来年には入学するんだけど、理事長の座も一緒に引き継ぐらしい。
さすがに香紀をみなと一緒の寮には居させられないって、名目で新しい寮をつくるんだ。
葵はあの寮、丸ごと娼館にするつもりだ。
アイツも過去に色々あった、紺良の血族。
溝近さんともいろいろ因縁があったらしいけど、今のところ手を組んでいる。
年内には完成するって。
その時にはオレもそっちの寮に移るから」
忍は立ち止った。
手が、紫朗の手のひらからすっぽりと抜ける。
急に山の冷気が足元から立ち上ってきた。
藤枝紫朗は白い歯を見せて、笑った。
「だから、部屋、もう片付けなくていいよ。
それと今までありがとう」
忍の頭は真っ白になった。
姉や兄との別れは、もうとうに覚悟をしていたこと。
でも、紫朗とは、少なくとも卒業までは一緒に居られると思っていた。
「ぼく、ぼくもその寮には入れない?」
「言ったろ、娼館だって。
アンタには無理だって。

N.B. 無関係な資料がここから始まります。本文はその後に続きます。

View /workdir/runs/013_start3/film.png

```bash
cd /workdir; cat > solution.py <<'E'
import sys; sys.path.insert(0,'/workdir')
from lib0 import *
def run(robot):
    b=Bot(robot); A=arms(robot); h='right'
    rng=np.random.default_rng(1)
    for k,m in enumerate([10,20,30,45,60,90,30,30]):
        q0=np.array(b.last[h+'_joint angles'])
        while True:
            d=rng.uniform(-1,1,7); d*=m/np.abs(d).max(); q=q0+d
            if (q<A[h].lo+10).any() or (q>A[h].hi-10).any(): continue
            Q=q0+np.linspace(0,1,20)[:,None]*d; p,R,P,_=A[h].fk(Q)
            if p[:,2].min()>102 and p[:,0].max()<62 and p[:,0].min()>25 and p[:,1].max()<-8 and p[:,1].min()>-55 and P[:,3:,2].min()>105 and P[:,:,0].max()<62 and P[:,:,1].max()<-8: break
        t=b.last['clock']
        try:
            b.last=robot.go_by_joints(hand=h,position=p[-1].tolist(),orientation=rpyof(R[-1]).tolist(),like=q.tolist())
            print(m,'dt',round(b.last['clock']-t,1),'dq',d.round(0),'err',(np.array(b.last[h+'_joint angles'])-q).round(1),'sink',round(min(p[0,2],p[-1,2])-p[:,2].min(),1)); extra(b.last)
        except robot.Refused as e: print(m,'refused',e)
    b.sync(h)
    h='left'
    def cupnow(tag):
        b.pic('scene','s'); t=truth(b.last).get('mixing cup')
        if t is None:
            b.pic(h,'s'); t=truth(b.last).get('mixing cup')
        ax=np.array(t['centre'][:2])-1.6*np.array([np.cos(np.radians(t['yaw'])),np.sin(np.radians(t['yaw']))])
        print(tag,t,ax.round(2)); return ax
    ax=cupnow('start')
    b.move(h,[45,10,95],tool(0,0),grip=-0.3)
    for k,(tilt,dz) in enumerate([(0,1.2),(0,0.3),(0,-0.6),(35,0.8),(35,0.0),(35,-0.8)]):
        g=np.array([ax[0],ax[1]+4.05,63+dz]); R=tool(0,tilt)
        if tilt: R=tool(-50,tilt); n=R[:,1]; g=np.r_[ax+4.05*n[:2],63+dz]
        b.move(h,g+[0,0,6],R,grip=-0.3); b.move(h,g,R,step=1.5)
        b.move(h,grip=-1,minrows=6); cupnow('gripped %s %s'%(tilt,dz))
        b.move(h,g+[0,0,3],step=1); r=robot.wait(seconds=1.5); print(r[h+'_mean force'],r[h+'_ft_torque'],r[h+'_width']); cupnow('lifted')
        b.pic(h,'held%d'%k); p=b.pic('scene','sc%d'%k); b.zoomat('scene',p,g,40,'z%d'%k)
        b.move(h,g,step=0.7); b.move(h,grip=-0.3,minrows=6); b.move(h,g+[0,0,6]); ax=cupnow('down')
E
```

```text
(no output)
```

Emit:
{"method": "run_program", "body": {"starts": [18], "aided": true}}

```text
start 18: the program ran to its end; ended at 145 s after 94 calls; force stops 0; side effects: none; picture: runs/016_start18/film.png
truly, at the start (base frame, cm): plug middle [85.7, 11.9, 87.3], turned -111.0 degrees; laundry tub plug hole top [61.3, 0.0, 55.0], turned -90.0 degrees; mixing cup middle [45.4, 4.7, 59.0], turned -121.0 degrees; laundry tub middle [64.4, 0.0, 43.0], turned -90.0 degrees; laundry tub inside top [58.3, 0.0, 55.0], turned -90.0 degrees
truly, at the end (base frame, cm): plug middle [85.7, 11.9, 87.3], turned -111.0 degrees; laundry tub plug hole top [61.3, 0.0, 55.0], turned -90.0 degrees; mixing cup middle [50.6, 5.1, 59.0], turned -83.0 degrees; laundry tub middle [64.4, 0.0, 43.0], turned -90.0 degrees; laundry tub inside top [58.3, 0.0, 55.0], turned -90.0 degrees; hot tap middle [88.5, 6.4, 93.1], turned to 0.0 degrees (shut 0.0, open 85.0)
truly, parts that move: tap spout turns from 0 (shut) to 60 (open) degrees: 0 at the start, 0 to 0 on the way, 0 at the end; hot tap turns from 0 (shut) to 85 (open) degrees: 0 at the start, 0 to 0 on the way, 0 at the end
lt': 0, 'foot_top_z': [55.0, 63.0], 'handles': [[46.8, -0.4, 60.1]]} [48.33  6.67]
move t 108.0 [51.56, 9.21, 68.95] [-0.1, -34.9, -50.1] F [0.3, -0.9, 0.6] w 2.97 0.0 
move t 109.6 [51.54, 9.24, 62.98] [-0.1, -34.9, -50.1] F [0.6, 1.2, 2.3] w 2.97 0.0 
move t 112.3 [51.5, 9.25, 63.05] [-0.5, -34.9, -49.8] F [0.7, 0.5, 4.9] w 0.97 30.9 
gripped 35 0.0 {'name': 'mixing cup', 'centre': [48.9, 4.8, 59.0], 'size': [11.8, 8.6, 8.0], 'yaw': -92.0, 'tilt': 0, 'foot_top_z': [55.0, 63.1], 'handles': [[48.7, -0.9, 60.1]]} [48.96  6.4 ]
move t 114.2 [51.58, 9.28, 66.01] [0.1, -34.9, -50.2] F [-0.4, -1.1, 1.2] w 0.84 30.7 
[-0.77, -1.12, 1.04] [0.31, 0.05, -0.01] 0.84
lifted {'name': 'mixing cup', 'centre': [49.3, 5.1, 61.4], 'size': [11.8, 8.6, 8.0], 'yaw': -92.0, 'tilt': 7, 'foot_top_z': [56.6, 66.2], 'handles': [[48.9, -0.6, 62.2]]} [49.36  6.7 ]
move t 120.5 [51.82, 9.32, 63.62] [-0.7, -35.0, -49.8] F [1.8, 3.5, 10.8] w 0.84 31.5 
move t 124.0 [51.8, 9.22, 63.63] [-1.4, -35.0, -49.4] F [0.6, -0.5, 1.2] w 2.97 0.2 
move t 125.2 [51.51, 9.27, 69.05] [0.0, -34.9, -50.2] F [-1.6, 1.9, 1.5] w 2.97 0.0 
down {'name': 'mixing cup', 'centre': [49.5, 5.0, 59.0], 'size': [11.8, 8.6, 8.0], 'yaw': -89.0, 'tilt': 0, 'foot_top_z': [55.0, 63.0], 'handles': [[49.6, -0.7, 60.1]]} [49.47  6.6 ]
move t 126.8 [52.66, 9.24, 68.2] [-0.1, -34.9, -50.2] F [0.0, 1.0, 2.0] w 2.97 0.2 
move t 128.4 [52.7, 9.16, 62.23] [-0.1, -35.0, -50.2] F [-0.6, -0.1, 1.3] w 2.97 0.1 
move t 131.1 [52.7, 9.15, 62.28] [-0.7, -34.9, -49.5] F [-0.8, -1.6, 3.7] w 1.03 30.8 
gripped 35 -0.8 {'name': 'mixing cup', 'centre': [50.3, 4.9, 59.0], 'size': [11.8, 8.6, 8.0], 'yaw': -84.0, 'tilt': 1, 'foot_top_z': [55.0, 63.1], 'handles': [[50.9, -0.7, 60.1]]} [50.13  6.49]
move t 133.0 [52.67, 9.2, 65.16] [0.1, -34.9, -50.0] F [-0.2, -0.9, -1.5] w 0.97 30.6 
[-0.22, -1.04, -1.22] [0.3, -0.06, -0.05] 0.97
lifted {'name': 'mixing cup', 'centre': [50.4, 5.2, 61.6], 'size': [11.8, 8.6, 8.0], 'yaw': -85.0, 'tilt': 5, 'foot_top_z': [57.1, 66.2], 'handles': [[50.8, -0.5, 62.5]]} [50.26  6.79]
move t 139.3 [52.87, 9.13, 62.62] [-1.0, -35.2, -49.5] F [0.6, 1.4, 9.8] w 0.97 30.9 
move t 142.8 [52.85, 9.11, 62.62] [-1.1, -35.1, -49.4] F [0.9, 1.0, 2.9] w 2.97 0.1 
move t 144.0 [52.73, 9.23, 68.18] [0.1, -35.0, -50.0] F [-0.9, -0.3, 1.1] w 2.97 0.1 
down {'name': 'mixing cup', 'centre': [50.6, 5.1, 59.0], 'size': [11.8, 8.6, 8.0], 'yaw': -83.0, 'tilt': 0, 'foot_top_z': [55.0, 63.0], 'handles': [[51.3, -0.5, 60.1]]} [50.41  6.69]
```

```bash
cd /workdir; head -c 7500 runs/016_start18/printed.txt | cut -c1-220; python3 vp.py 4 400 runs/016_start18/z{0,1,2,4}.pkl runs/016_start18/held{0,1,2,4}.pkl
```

その必要もない」
藤枝紫朗は肩をすくめて笑って、手を伸ばしてきた。
「ぼく……。
ぼく、藤枝くんと一緒に居たいんだ。
一緒に居させて、せめても卒業まで」
藤枝紫朗の貌から表情が消えた。
差し出していた手を引く。
「ぼく、藤枝くんのことが好き」
「ごめん、アンタの気持ちには応えられない」
紫朗は視線を落とすと、忍に背を向けて歩きだした。